You’d
think a perfectly good prison would be the last thing the city of Philadelphia
would leave sitting around unused. It is not like they don’t have a need for
it, but Holmesburg Prison’s checkered past (riots, biological testing) just
made its continued operation problematically controversial. It is still there.
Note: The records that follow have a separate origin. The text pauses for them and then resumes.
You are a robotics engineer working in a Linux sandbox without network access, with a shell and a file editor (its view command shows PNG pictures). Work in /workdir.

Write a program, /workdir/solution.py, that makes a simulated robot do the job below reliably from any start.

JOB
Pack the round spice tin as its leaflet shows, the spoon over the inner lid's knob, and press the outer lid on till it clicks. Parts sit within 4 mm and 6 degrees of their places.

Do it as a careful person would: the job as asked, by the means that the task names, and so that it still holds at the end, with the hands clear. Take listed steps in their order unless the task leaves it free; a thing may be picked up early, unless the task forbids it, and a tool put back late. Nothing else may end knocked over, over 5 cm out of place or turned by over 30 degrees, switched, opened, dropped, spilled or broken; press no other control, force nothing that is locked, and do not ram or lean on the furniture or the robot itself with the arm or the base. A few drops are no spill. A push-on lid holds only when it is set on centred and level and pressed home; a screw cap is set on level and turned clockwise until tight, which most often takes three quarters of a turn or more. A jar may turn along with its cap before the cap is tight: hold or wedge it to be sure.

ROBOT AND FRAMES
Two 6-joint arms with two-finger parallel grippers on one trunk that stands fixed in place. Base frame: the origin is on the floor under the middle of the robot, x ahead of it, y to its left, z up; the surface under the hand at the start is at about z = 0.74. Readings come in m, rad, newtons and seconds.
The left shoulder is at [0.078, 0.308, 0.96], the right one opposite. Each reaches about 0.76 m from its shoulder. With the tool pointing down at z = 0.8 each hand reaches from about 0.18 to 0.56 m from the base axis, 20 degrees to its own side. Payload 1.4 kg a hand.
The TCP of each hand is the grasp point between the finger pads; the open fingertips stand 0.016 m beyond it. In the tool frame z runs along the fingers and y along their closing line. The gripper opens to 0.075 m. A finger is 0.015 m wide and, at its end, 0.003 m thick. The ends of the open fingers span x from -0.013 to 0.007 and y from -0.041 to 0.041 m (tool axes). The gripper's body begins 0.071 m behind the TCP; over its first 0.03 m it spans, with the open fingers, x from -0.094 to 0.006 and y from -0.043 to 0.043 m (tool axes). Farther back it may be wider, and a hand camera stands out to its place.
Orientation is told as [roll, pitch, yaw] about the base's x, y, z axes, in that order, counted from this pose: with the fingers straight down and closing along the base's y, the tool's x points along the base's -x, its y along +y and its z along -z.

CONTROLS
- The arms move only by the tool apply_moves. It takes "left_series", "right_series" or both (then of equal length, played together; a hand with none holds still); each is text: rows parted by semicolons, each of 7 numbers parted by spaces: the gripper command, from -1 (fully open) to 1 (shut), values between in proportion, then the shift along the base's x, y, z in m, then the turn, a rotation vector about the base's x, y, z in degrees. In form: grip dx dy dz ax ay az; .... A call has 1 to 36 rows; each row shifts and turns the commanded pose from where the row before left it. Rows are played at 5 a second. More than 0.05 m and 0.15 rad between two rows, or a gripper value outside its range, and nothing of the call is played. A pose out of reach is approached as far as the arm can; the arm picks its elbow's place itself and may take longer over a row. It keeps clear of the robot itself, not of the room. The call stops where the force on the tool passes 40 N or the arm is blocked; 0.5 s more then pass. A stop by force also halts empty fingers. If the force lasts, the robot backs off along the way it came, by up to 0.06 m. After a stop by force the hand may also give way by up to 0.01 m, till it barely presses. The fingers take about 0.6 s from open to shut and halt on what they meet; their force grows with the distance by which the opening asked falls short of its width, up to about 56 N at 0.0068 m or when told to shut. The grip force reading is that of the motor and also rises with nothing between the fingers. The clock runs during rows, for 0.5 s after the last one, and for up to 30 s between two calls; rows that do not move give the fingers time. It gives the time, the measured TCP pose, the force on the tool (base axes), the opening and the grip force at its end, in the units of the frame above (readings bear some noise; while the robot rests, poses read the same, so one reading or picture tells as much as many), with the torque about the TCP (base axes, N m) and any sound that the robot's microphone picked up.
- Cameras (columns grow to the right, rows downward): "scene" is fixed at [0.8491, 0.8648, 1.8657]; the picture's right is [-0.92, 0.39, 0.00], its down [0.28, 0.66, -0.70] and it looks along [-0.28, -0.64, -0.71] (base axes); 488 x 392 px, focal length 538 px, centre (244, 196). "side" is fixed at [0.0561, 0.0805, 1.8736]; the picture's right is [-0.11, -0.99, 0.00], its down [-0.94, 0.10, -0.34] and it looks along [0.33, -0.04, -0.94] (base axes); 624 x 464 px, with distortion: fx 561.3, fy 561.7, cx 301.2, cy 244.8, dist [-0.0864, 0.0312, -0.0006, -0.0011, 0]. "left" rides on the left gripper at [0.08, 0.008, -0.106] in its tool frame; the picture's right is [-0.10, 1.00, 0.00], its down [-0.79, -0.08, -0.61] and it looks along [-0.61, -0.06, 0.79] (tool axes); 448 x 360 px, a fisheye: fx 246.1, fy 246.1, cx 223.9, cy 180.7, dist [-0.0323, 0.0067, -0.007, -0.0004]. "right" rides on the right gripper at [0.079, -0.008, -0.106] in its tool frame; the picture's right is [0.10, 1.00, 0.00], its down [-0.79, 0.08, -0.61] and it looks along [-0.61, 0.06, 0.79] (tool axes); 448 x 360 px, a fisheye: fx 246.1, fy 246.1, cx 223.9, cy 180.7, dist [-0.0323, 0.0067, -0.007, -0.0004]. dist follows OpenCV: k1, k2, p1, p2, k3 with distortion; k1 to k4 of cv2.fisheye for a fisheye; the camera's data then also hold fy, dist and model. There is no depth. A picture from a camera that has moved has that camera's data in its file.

Given what went down, it sounds like the perfect place for an aspiring reality
TV creep to film a spec ghost-hunting encounter, but it is the absolutely last
place drunk college students should be horsing around. Strange, unexplained
things will go on behind Holmesburg’s bars in Brian Cavallaro’s Against the Night (trailer here), which opens today
in Los Angeles.
Obviously,
the night turned out badly, because the movie starts with the sole survivor
telling her story to Philly’s least intuitive flatfoot. (I don’t remember which
one she was, but does it really matter?) In any event, the gratingly obnoxious
Sean convinces his pals to let him film them stumbling around Holmesburg looking
for ghosts. Of course, the jerkweed pre-planned a lot of mean tricks to play
with their heads. It also leaves them in a heightened disadvantage when
whatever haunts those halls starts picking them off one by one.
At
first, the unknown agency is supernatural. Than its human, but Cavallaro
inevitably starts dropping hints it is uncanny after all. This time around, the
is-it-or-isn’t-it tango just tries our patience. However, what Against has going for it, it has in
spades: a massively sinister real-life location and some hugely creepy set
dressing. Holmesburg might just be the creepiest movie setting ever, perhaps
even more than Grave Encounters’
Collingwood Psychiatric Hospital (a.k.a. Riverview Hospital in BC). However,
the Vicious Brothers displayed a far greater command of horror movie mechanics
and a masterful control of the eerie vibe. Instead of being scared by Against, we just scope out spooky
trappings while we wait for it to catch up with the wrap-around segments.